Blood thumping in my ears, I went through our gate. The front door swung open before I reached it.
‘You’re late.’ Dad’s voice was higher than usual and he was still wearing his boots and work overalls. He must have been watching through the window. ‘Where’ve you been?’
‘I saw the police car.’ No other words came.
Dad nodded. ‘Better come in, love.’ As I went past, he squeezed my shoulder. ‘Up in your room.’
I climbed the stairs to the chitter-chatter of Mum’s voice. I stopped outside the door. Reached out one finger, pushed. The door creaked open.
‘Mum?’
She was pacing the carpet. Two strides and she pulled a duvet straight, two more and she tucked a stray bra strap away into a drawer. Her face was puffy from crying, her nose red and swollen, though she smiled when she saw me.
‘I was just tidying up, love. For Angie coming home.’
I looked at the lilac woodchip walls, the drawers with the pony stickers to show which were Angie’s, all her things that had been waiting. For six months, I’d filled the room with Radio One, playing endless tapes and singles and LPs, pretending not to hear the quiet, or notice the way her smell was fading.

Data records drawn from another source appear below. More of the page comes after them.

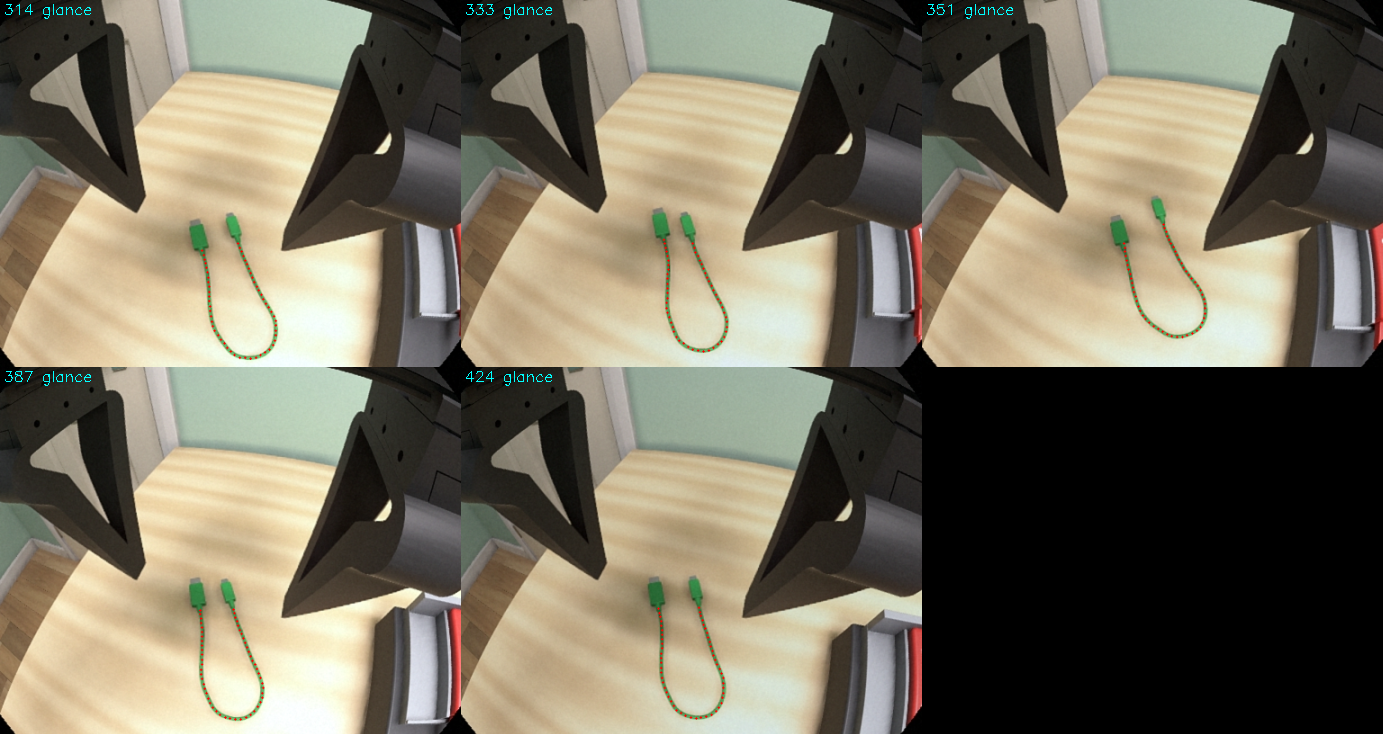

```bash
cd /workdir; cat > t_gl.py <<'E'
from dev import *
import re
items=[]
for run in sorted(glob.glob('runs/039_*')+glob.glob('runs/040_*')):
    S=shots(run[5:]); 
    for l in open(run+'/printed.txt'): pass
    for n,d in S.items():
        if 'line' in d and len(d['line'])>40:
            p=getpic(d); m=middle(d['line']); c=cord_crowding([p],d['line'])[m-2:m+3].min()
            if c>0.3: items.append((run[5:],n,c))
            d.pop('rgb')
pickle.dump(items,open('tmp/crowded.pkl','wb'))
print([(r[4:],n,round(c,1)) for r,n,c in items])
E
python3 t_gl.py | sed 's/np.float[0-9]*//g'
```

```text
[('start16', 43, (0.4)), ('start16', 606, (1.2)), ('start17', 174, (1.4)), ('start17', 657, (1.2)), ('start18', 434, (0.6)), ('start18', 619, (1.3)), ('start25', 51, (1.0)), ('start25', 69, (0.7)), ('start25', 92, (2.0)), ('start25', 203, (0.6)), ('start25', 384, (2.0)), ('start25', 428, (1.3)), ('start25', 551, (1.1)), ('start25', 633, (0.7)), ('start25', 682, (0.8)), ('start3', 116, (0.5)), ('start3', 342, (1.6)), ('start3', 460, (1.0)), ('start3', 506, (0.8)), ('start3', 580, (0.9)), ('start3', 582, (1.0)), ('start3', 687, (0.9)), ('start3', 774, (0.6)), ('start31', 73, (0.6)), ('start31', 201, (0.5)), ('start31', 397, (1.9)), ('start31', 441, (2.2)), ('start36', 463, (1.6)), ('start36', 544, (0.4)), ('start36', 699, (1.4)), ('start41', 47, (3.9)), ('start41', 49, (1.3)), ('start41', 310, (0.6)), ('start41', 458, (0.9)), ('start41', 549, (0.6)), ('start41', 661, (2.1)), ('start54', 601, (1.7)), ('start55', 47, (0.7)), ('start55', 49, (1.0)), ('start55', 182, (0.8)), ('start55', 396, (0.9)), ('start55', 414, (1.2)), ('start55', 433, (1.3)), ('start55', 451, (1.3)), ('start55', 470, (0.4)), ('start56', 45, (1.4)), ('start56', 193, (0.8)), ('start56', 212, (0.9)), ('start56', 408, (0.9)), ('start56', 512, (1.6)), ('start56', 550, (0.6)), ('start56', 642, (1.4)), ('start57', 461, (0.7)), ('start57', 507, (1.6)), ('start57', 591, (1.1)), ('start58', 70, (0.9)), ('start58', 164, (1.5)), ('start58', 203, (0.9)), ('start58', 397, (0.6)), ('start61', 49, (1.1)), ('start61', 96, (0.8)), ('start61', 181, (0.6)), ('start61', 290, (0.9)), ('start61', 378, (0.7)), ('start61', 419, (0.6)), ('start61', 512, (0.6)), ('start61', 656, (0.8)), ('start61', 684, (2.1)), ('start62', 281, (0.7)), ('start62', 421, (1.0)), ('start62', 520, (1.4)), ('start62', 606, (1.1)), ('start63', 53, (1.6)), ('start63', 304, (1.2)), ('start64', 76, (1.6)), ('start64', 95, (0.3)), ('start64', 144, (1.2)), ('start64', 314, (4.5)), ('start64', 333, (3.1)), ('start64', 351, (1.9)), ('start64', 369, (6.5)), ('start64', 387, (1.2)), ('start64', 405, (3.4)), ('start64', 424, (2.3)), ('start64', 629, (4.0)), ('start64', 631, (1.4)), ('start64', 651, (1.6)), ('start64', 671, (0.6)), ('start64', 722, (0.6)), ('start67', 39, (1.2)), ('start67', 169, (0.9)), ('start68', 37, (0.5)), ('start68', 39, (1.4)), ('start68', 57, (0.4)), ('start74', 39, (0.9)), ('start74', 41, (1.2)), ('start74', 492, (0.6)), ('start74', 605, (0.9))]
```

‘She’s not coming home, Mum.’
‘You wish,’ said a voice behind me.
I turned to see my sister in our spot under the window, knees pulled up to her chest, the hem of her knitted dress stretched covering pale, bruised shins.
‘I brought your mirror back.’ She nodded to where it hung lopsided, a sliver of bright lilac paint showing along one edge.
‘I’ll make some tea,’ said Mum. A few seconds and her slippers were scuffing down the stairs.
‘She’s been like that since I got back,’ said Angie. ‘Got a fag?’
I pulled a disposable lighter and a pack of B & H from my coat pocket. ‘You missed my sixteenth,’ I said. The flame shook, but I managed to spark two cigarettes and hand one to her.
‘Yeah. Sorry.’ She nodded to the blank wall above my bed. ‘Where’s John Taylor?’
I shrugged. ‘He buggered off just after you did.’
I opened the window a crack and we knelt side by side, our elbows resting on the sill as twin smoke rings sailed over the rooftops.